Geçen hafta Venedik’e akın ettik. Venedik çıkışlı çok haber yaptık. Ziyaretimizin sebebi, dünyanın en saygın sanat etkinliklerinden olan Venedik Bienali’ydi. Venedik’te bulunan köşe yazarlarının çok anlattığı etkinliklerden ben de payıma düşenleri not ettim.
İşte Venedik maceramızdan aklımda kalanlar;
- Kelimenin tam anlamıyla Venedik’e çıkarma yaptık. Türkiyeli sanat kurumları, sanatçılar, sanat danışmanları, iş dünyası, gazeteciler ve cemiyet hayatının gözde isimleri, hepimiz sanat için yollara düştük.
- Bienal zamanı Venedik’e olan talebin katlanmasına ve fiyatların sıçramasına rağmen, en pahalı ve seçkin mekanlarda çoğunluğu, Türkiye’den gelenler oluşturdu. Venedik’ten bakıldığında ülkemizin ekonomik ve kültürel düzeyi göz kamaştırdı.
- Ahmet Güneştekin Bienal’le eş zamanlı sergisini, Venedik’in merkezi olan San Marco meydanında, kanal manzaralı yüzlerce yıllık tarihi mekan ‘La Pieta’da sergilerken, Sarkis’i ağırlayan Türkiye Pavyonu Bienal’in iki ana bölümünden biri olan ‘Arsenale’de gerçekleşiyor. Üstelik bu mekan 20 yıllığına Türkiye’ye tahsis edilmiş durumda. Kutluğ Ataman’ın ana sergiye davet edilen ‘Sakıp Sabancı’nın Portresi’ ise 136 sanatçının katıldığı uluslararası seçkide yer alıyor. Kısacası, Türkiyeli sanatçıların eserleri Venedik’in ve Bienal’in en merkezi alanlarında izleniyor.
- Venedik’te bir Kürt, bir Ermeni, bir Türk sanatçı, gerçek Türkiye mozaiğini gözler önüne seriyor. Herkes Türkiye’yi temsil ediyor. Ahmet Güneştekin’in ifadesiyle, “Bu tablo Türkiye’yi tarif ediyor.”

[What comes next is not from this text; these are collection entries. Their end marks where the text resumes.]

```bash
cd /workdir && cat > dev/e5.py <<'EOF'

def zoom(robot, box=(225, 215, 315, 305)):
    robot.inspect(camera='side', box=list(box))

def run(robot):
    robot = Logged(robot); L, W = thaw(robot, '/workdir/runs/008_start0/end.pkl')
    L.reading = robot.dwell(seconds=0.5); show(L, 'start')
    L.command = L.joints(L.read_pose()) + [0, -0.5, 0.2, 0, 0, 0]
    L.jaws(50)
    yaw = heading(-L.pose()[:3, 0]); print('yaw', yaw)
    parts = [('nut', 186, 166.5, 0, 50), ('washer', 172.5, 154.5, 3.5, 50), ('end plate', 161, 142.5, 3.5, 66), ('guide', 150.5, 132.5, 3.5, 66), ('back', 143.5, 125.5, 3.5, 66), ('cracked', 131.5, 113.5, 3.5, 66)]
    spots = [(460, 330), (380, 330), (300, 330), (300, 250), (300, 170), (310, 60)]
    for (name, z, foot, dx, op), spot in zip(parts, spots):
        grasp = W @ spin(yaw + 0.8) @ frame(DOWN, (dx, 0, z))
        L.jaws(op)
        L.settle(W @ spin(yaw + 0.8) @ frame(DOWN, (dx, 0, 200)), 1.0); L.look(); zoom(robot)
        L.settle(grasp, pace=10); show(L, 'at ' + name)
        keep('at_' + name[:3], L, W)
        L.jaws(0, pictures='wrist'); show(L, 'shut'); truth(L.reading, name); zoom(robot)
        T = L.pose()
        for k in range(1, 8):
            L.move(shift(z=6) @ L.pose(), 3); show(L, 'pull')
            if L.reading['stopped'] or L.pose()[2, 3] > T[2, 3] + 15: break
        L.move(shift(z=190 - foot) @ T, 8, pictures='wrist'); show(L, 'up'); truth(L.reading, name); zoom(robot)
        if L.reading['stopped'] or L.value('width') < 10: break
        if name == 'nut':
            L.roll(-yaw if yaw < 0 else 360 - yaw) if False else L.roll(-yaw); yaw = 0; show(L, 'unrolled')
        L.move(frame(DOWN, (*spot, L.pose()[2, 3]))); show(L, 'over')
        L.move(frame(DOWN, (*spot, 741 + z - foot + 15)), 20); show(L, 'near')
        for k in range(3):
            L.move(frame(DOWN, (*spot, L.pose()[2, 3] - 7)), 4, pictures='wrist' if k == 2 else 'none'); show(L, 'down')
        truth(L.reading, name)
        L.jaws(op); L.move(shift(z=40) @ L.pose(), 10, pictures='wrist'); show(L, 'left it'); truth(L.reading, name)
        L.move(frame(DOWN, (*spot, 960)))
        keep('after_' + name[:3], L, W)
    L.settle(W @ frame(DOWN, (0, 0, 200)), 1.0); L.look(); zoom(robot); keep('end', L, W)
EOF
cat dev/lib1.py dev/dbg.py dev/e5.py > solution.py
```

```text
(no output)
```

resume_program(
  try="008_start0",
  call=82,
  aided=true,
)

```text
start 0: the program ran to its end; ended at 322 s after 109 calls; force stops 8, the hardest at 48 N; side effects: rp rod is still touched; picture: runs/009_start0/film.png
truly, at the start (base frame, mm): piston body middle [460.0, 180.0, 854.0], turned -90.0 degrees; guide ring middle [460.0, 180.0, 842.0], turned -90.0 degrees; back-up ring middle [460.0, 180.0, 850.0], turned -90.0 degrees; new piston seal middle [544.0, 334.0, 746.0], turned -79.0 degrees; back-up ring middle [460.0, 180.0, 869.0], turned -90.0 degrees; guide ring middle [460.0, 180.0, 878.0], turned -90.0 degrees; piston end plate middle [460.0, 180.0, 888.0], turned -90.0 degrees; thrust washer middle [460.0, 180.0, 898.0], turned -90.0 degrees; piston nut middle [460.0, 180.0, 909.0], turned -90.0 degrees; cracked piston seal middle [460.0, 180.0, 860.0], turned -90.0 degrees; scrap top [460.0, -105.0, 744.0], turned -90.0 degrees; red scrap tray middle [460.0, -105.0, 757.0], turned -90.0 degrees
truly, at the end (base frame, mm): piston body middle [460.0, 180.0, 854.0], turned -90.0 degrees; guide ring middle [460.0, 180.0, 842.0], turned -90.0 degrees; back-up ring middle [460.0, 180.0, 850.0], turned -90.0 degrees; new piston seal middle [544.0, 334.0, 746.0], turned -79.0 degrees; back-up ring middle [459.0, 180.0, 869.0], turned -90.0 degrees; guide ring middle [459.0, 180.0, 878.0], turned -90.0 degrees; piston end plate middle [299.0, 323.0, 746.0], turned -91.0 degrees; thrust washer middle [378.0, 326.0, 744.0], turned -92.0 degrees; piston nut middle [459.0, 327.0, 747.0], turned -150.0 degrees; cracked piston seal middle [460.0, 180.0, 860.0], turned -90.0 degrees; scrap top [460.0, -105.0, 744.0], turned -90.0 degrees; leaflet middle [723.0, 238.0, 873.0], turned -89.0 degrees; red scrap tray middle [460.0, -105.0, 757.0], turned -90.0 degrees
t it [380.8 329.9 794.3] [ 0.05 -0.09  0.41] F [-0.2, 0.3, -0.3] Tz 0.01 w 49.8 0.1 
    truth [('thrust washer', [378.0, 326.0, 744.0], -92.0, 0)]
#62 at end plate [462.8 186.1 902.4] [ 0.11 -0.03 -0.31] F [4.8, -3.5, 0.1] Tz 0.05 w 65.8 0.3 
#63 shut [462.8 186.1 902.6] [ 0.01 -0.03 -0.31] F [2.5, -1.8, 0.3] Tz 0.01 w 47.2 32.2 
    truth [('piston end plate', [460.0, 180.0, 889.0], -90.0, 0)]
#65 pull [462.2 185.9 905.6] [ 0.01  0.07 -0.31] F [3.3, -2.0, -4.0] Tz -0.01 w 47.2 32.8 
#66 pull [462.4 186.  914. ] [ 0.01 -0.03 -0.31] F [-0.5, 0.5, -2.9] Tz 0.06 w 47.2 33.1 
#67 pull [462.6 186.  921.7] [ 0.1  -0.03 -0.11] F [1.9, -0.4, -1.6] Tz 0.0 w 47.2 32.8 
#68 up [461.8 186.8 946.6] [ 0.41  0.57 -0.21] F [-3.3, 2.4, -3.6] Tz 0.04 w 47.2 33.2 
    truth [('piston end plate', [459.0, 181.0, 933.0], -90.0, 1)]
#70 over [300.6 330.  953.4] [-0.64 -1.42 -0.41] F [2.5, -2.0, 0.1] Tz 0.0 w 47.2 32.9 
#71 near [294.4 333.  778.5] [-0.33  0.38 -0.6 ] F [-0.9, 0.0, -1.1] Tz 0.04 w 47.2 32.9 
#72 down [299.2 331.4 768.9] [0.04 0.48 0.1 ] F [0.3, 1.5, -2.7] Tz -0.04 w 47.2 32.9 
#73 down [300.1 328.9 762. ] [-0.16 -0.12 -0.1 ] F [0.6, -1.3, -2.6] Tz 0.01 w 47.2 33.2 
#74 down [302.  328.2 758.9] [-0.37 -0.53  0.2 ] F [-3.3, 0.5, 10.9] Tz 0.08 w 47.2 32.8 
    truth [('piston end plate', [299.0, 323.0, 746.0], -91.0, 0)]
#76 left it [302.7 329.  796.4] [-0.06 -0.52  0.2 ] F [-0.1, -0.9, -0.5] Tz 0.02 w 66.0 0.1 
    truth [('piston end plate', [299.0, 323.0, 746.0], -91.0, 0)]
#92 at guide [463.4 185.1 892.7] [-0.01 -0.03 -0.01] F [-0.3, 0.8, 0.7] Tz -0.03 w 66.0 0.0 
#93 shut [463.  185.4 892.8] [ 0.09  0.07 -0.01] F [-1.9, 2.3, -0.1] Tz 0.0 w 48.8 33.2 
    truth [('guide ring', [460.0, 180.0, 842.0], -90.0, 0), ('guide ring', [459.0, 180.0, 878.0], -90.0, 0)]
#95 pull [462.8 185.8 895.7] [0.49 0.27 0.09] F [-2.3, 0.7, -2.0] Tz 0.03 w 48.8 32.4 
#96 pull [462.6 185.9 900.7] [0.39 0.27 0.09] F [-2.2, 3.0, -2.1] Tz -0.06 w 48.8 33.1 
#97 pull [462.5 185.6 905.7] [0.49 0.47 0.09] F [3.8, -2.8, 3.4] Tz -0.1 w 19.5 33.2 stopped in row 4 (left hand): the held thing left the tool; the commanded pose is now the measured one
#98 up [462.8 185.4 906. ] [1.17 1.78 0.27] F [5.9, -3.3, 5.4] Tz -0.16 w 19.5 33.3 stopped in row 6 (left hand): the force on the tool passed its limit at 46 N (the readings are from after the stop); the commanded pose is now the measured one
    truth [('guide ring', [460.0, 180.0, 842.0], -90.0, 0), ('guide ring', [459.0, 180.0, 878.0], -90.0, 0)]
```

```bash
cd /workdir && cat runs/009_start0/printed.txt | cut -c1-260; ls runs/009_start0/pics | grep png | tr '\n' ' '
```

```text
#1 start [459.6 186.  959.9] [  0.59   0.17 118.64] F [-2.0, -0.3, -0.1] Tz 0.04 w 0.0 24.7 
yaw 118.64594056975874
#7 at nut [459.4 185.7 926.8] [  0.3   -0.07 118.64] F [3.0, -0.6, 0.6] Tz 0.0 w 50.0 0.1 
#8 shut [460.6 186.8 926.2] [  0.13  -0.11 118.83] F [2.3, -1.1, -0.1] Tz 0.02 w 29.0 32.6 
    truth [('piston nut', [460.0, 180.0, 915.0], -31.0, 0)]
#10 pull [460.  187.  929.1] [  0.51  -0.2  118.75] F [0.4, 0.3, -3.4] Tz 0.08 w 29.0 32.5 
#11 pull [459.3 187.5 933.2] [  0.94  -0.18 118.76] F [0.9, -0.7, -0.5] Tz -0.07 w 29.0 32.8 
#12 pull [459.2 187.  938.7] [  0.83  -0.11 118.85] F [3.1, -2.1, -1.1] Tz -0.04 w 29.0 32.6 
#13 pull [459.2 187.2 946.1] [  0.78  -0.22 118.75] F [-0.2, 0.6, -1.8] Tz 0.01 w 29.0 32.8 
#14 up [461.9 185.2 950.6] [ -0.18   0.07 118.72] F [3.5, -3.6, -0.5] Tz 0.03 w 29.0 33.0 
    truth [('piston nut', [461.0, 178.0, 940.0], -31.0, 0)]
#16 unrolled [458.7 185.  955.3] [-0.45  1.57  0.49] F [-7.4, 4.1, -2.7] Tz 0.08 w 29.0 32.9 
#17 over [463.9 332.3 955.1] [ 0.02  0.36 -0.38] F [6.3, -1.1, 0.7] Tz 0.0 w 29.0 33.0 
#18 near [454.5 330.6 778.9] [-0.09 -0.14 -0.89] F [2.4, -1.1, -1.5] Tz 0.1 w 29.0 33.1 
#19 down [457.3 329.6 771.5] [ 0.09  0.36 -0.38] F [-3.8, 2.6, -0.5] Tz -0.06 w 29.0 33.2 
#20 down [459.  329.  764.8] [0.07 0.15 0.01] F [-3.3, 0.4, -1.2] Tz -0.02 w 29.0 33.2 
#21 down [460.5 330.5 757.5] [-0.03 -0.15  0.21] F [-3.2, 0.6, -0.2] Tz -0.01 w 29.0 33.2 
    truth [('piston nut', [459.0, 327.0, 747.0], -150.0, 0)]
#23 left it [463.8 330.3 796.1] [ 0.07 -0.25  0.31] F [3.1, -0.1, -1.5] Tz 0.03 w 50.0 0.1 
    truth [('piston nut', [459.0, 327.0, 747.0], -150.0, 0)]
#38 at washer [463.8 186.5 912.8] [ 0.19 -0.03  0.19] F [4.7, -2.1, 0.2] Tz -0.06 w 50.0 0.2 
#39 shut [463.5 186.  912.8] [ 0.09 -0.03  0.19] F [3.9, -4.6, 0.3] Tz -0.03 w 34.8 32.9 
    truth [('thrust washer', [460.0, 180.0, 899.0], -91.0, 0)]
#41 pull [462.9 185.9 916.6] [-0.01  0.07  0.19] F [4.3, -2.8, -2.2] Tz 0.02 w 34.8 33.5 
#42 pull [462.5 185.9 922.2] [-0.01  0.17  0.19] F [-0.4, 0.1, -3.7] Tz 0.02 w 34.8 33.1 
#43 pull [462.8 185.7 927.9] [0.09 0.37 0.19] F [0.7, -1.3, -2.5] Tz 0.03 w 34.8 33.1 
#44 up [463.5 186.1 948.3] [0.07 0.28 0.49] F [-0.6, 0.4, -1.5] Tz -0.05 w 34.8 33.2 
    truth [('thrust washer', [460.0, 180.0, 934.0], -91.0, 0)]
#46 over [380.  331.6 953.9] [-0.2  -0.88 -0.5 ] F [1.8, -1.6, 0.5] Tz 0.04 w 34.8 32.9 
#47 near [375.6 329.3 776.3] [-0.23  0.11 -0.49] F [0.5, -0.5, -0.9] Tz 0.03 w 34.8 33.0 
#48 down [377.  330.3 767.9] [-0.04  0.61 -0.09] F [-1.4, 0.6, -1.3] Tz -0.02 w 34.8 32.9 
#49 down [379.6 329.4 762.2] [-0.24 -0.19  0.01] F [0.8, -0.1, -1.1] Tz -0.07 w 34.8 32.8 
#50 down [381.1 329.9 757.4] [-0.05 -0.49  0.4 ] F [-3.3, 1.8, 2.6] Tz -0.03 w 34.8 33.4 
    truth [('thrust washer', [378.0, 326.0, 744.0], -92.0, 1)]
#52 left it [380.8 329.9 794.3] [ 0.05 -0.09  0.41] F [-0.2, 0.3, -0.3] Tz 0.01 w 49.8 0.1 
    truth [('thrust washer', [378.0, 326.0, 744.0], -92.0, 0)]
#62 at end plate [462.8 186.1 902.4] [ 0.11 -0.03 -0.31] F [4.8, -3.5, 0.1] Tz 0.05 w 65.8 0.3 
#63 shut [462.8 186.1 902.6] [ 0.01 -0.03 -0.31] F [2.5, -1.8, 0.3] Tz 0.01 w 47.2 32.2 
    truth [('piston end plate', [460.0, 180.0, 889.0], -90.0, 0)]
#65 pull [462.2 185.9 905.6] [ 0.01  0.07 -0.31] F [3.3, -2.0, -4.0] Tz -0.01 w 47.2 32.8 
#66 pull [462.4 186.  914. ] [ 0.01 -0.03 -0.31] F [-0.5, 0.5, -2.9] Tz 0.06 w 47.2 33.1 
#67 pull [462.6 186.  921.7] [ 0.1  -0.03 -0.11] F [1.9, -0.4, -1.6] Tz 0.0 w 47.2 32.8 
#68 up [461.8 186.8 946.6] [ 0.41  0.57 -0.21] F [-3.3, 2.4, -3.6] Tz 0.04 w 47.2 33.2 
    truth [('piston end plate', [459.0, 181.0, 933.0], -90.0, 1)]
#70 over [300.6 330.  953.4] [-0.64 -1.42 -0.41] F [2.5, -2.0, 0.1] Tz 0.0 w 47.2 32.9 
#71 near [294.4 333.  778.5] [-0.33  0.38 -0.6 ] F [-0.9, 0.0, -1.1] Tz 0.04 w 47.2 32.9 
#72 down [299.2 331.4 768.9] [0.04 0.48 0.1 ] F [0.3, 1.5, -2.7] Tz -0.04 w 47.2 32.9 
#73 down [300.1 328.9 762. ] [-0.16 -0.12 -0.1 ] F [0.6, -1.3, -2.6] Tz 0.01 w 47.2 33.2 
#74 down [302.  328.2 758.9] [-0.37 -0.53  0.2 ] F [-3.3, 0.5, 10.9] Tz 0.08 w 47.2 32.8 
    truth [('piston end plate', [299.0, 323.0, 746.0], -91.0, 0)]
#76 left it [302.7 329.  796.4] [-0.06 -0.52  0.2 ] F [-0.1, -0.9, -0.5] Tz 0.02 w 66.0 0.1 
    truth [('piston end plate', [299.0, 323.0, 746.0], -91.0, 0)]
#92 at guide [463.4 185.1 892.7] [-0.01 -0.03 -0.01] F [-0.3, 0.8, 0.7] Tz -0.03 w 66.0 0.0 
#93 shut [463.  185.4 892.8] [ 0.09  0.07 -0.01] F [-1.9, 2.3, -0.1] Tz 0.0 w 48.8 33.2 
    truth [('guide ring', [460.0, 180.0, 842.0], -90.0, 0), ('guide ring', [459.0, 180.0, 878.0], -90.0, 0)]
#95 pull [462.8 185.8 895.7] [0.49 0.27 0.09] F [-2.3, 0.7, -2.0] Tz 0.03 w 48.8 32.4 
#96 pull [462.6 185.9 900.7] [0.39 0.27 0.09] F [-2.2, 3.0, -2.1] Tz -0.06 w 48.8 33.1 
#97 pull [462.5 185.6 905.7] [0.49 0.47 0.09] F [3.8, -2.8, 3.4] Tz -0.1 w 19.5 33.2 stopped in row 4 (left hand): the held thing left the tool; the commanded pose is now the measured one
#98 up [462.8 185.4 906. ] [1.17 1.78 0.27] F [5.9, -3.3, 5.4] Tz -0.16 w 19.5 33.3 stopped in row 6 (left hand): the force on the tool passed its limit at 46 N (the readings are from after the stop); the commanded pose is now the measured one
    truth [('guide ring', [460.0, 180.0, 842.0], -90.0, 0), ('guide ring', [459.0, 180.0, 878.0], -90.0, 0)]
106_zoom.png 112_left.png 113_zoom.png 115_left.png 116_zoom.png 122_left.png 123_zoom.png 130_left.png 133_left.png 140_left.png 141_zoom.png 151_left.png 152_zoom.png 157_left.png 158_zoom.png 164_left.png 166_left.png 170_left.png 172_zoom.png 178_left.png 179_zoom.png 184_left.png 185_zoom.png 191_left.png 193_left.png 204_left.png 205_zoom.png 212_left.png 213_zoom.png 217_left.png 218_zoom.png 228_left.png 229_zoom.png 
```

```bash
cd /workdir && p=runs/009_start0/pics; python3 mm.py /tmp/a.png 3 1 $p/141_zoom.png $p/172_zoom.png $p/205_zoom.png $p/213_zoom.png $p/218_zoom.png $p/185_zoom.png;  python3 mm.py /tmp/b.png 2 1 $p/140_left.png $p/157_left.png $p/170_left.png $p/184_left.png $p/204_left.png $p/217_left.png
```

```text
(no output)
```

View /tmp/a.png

- Venedik şehri ise, Bienal’in ekonomisine getirdiği canlılığın tadını çıkarıyor. Sanatın sadece zihinsel değil ekonomik karşılığı da olduğunun adeta ispatı oluyor.
‘Venedik Bienali’ 9 Mayıs - 22 Kasım tarihleri arasında gerçekleşiyor. Yolunuz Venedik’e düşerse, sanatçılarımızın eserlerini görmeyi ihmal etmeyin.
Zeki Alasya’nın ardından
Bu hafta, hüznü de yaşadık. Usta sanatçı Zeki Alasya’nın vefatı hepimizi üzdü. İstanbul’a döndük, Alasya’yı son yolculuğuna uğurladık. Cenaze törenleri her zaman zordur, sevilen insanın ardından son görevini yerine getirmek isteyen dostları vardır. Olması gereken de budur, “Ne çok seveni varmış” deriz. Ama, ‘ünlü’ lerin cenaze törenleri, uğurlamaya gelen diğer ‘ünlü’leri görmek için bir bahane oluyor. Ellerde telefonlar, izinsiz fotoğraflar çekiliyor. Canlı yayında, tanıdıklarına el sallamak da cabası. Bu duyarsızlık beni de isyan ettirdi. O sırada, Aydemir Akbaş ve Behzat Uygur duygularıma tercüman oluyor. Onların cümleleriyle bir daha söyleyeyim. “Cenaze törenleri kutsaldır, fotoğraf çektirmek için toplanılan yerler değildir. Bırakın acımızı yaşayalım.”